Washington (CNN)Freedom Caucus member and former Chairman Jim Jordan said Monday that he was still unimpressed with the House GOP's bill to repeal and replace Obamacare and had not seen significant enough changes to win back his support.

"I don't see any significant changes here," Jordan said in an interview with CNN. "It's significantly the same thing to me so it sort of doesn't change my position, but we'll talk to our guys tomorrow night. "
"My guess is this bill looks a lot like the last one, and we didn't like the last one," Jordan said.
    Jordan's reaction kicks off what could be a long list of conservative concerns about the bill. The Ohio Republican cited specific frustration with the fact that the House bill would keep Obamacare taxes in place until 2018 instead of repealing them immediately like a 2015 repeal and replacement measure vetoed by President Barack Obama.

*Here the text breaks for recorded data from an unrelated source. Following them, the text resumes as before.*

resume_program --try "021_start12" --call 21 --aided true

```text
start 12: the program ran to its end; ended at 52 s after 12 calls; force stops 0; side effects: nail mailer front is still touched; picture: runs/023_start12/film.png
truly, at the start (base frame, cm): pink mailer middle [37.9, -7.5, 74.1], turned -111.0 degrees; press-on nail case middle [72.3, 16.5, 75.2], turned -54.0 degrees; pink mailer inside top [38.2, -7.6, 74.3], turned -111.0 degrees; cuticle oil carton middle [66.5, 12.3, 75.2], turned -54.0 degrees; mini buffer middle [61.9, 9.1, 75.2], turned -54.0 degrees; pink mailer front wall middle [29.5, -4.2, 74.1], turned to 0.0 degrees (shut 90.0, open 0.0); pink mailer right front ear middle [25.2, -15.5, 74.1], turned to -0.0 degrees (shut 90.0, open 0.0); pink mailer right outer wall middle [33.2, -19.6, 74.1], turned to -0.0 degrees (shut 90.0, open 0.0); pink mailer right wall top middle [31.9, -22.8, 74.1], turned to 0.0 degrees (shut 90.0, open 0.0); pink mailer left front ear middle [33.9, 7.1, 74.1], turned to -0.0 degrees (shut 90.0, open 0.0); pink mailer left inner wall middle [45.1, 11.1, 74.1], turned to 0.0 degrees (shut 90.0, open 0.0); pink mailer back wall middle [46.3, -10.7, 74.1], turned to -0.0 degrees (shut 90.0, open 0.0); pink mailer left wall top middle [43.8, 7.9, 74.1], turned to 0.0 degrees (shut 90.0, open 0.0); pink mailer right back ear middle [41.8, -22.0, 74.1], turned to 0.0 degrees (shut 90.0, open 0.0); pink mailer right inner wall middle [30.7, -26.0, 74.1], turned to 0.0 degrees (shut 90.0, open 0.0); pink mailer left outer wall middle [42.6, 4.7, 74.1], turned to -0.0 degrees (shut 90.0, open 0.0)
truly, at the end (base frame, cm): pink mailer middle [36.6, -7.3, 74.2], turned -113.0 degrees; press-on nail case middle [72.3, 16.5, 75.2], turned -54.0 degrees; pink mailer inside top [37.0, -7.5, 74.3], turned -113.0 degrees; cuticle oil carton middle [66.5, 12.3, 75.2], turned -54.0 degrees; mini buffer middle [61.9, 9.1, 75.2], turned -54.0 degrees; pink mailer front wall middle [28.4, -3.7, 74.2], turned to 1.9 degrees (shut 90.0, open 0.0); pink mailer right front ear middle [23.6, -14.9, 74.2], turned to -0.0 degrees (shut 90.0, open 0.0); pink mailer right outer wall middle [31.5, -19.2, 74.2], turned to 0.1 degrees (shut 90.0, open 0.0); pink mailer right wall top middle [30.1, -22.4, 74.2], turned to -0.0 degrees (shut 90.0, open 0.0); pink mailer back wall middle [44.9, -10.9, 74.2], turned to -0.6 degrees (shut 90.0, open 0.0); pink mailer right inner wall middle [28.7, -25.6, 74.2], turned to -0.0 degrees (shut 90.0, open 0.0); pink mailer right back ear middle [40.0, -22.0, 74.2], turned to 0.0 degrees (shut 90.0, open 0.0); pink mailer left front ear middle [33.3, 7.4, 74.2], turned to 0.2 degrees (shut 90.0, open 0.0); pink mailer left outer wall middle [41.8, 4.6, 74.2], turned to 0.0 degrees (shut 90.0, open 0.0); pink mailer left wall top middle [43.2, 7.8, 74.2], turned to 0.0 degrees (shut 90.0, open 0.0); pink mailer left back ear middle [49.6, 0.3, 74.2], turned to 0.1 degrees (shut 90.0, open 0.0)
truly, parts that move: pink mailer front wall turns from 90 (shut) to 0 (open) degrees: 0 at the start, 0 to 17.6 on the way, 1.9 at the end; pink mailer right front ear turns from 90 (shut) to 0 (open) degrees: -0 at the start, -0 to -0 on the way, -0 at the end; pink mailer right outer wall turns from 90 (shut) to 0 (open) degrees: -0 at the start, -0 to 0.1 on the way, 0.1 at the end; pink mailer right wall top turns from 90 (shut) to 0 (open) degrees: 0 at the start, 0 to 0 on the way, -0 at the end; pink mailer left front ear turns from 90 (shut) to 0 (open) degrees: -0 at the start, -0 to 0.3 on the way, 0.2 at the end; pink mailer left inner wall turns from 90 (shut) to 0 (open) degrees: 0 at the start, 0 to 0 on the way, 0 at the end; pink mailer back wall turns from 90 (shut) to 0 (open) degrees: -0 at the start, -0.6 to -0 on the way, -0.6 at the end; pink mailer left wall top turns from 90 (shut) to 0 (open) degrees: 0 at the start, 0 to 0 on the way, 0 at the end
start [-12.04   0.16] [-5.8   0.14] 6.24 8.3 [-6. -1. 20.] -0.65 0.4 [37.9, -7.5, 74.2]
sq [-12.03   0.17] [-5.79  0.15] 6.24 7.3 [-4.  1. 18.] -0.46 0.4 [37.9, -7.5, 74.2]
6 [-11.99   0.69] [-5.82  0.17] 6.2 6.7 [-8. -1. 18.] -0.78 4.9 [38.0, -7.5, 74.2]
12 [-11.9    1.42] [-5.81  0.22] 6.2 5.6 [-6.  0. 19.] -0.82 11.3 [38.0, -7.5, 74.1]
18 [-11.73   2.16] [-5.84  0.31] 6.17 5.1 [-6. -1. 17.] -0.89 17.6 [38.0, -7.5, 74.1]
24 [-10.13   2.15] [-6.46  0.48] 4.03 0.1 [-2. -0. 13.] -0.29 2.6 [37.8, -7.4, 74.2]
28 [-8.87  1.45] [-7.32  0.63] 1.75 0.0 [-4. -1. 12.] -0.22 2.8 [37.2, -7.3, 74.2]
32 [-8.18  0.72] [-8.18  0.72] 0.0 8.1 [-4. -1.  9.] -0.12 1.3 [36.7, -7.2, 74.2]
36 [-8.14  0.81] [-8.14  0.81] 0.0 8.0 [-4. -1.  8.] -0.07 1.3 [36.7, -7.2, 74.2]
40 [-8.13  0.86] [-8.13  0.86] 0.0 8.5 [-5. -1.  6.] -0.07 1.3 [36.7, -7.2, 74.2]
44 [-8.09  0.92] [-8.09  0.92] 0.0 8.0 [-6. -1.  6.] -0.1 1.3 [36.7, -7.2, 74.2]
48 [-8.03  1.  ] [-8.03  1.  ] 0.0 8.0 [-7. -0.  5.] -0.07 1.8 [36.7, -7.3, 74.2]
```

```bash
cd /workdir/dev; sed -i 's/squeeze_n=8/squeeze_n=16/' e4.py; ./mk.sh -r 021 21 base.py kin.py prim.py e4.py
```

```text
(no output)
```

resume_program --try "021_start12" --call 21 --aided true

    "We put on President Obama's desk a bill that got rid of all the taxes and ... a Republican Congress is going to put on a Republican president's desk a bill that keeps taxes in place?" Jordan said.
    The other major roadblock for conservatives remains the use of advanceable, refundable tax credits, which many call nothing more than a new entitlement program. The purpose of the tax credits, leadership argues, is to ensure that low-income people can purchase insurance.
    "If it's an advanced, refundable tax credit so you're giving a credit to people who don't have a liability, that's just a subsidy," Jordan said.
    The House's Energy and Commerce and Ways and Means committees released their Obamacare repeal and replacement bill Monday night without a score from the Congressional Budget Office. Jordan said that was in of itself not a concern for him, but he noted the programs in the bill may be costly.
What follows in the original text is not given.